La déclinaison opérationnelle de cette stratégie est précisée dans la présente charte et le Comité stratégique du projet de rénovation urbaine veillera à sa mise en œuvre.
III. Les principes généraux du relogement
Au fil des années dans leur lieu de vie, les habitants à reloger ont tissé des liens avec le territoire : scolarité, services, travail, réseaux familiaux et sociaux…
La prise en compte de cet enracinement dans le diagnostic, dans la concertation, pendant et après le relogement, constitue les bases d’un projet conduit dans le respect des personnes.
Aussi les dimensions sociales et personnelles qu’implique le relogement pour les locataires du parc public ou privé doivent être prises en compte. Le relogement ne peut donc être considéré comme une opération purement technique.
Le locataire à reloger est au centre de l’opération, il s’agit donc d’assurer à chaque locataire les meilleures conditions possibles de relogement et de réduire au maximum les difficultés ressenties par certains d’entre eux.
La transparence est la première condition de réussite, l’ensemble des partenaires devra donc veiller à ce que le locataire ait une vision claire des engagements pris et une information régulière.
Des délais raisonnables sont à observer, notamment entre la première information et le relogement, permettant un mûrissement du projet personnel de chaque locataire.
Le relogement doit s’inscrire dans une démarche résidentielle positive correspondant aux choix et aux possibilités financières du ménage. Les souhaits du ménage doivent être entendus et plusieurs propositions successives, adaptées à sa situation seront faites, si nécessaire. Le ménage doit pouvoir être relogé dans des conditions financières adaptées à sa situation.
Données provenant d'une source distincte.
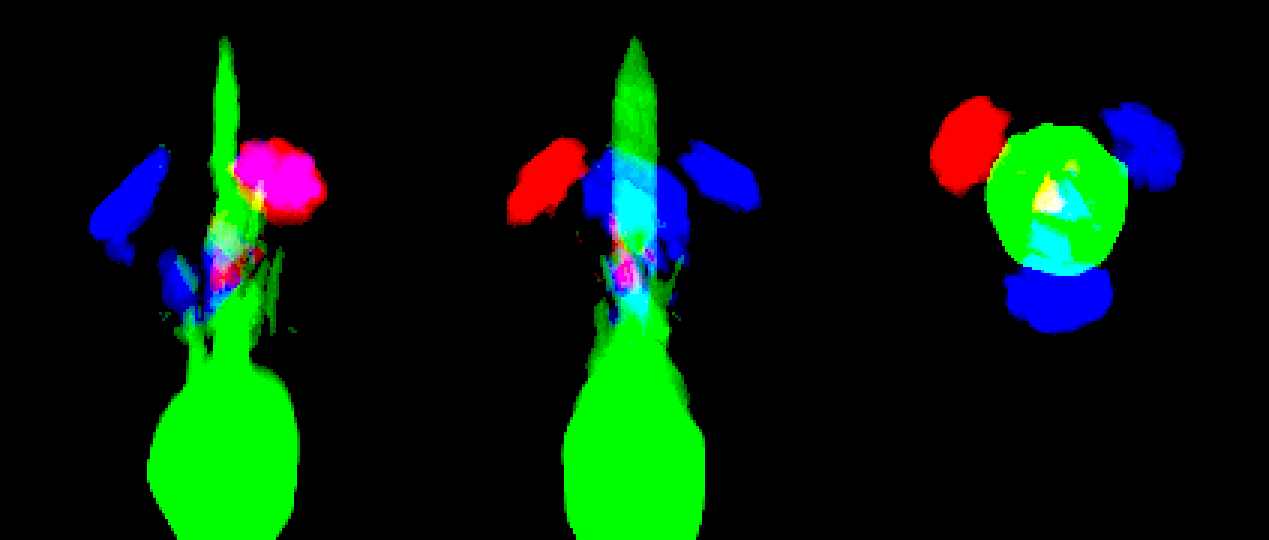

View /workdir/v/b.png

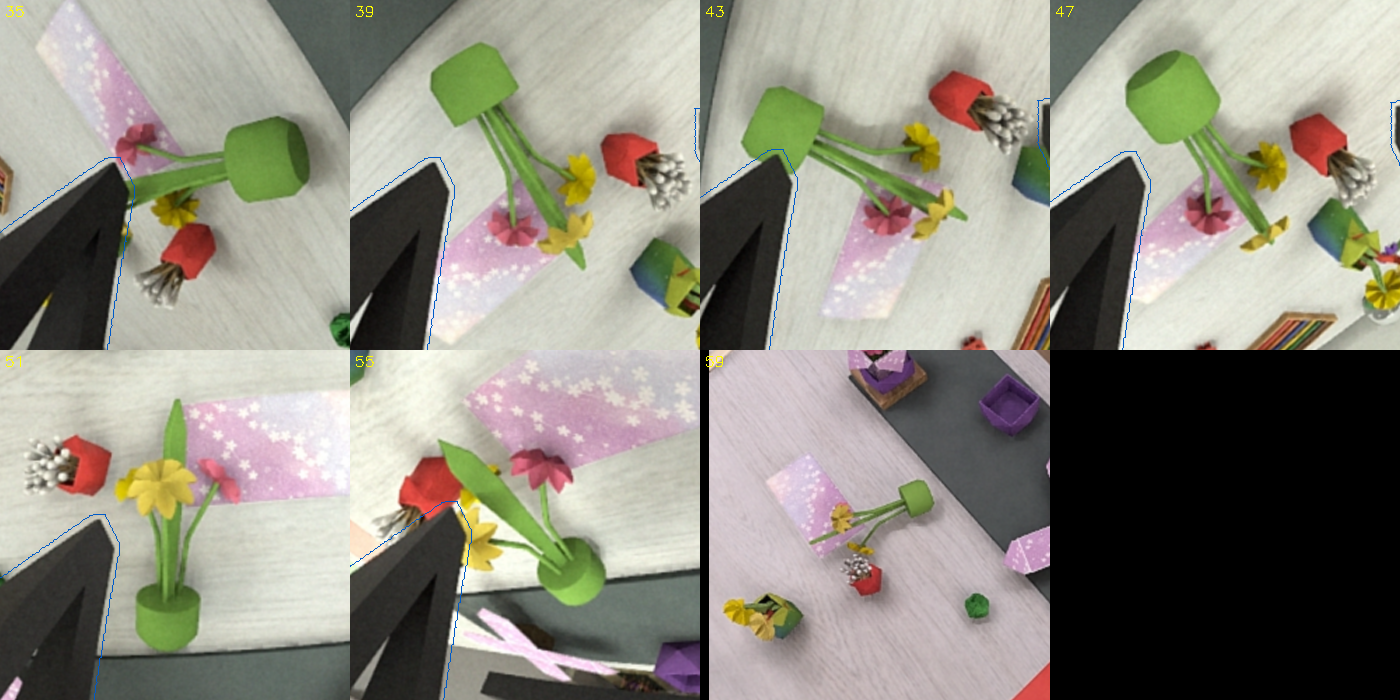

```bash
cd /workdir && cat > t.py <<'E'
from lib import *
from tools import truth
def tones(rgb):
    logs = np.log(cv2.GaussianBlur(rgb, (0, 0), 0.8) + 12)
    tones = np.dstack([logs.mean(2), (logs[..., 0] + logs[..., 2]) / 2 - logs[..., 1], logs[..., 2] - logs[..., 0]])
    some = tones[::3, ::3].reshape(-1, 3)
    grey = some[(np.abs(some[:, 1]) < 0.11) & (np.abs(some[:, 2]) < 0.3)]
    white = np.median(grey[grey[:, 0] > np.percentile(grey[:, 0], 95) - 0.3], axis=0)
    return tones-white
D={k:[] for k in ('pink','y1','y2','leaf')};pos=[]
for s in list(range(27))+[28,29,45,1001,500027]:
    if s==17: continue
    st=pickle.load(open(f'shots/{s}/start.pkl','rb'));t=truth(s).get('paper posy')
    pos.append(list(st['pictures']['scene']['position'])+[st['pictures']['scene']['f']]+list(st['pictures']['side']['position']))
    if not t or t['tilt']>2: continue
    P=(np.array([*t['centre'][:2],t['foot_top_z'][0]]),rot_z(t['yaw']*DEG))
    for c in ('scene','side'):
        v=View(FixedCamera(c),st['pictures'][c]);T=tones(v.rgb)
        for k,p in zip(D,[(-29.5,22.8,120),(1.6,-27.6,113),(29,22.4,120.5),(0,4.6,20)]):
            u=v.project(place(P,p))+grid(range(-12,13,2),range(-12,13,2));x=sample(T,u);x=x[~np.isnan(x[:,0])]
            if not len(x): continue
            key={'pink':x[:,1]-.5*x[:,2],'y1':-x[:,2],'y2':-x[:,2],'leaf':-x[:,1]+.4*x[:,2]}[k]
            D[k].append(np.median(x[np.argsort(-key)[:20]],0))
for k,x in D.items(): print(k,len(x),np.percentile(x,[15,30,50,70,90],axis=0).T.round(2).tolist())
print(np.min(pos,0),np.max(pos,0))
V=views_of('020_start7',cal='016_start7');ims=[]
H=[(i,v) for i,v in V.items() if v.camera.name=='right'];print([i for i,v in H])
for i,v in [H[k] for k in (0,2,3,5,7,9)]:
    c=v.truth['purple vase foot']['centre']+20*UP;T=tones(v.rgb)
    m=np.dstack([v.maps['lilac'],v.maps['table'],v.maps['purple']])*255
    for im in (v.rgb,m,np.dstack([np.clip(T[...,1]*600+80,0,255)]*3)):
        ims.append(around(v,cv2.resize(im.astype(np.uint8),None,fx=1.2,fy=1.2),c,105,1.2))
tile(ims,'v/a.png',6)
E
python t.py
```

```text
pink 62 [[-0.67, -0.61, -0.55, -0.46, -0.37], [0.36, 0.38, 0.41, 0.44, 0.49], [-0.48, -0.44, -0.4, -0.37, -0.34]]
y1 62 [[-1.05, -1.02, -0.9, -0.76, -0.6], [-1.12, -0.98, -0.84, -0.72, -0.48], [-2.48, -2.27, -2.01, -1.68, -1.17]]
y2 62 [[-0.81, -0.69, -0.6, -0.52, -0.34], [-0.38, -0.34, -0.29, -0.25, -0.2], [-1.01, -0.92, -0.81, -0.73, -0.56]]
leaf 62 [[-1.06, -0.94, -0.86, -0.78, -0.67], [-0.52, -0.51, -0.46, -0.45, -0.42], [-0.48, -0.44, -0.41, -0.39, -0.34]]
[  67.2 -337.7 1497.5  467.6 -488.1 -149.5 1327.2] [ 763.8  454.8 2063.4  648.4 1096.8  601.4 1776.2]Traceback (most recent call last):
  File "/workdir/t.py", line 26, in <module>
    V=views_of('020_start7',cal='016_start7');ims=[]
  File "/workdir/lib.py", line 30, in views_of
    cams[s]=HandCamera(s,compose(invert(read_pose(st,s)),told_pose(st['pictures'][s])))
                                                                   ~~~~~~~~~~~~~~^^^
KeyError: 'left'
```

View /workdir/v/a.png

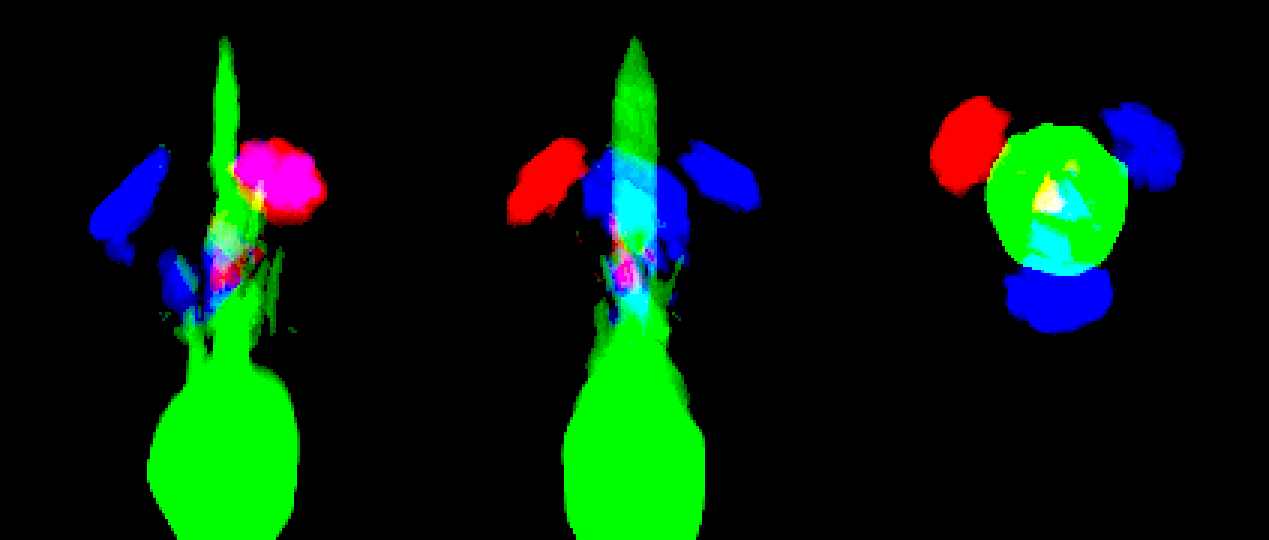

Le relogement doit être l’occasion de privilégier le lieu du relogement souhaité par le ménage tout en garantissant une mixité sociale : dans le respect des souhaits des locataires, les logements proposés seront situés sur les quartiers dont ils sont issus ou à Montpellier en priorité dans le parc des bailleurs concernés par les démolitions. Mais aussi dans le patrimoine des autres bailleurs. Les ménages qui souhaitent être relogés dans le parc locatif d’autres bailleurs de la commune ou à l’extérieur de la ville, en auront la possibilité.
Tous les ménages doivent bénéficier d’un accompagnement personnalisé tout au long de l’opération, avec un interlocuteur identifié.
Le suivi post-relogement doit être intégré à part entière dans toute opération de relogement. Le relogement ne se termine pas le jour du déménagement, un suivi post relogement à six mois sera également effectué. Il permettra de détecter d’éventuelles difficultés liées au relogement et de proposer d’orienter le ménage vers un dispositif adéquat.
IV. Les principes de la concertation et de l’information autour du relogement
-L’information, concernant la décision de faire, constitue un préalable et un pré-requis indispensable dans toute opération de rénovation urbaine.
-Le relogement doit s’appuyer sur une démarche de concertation, afin de préserver une relation de confiance avec le ménage, facteur clé de la réussite de l’opération.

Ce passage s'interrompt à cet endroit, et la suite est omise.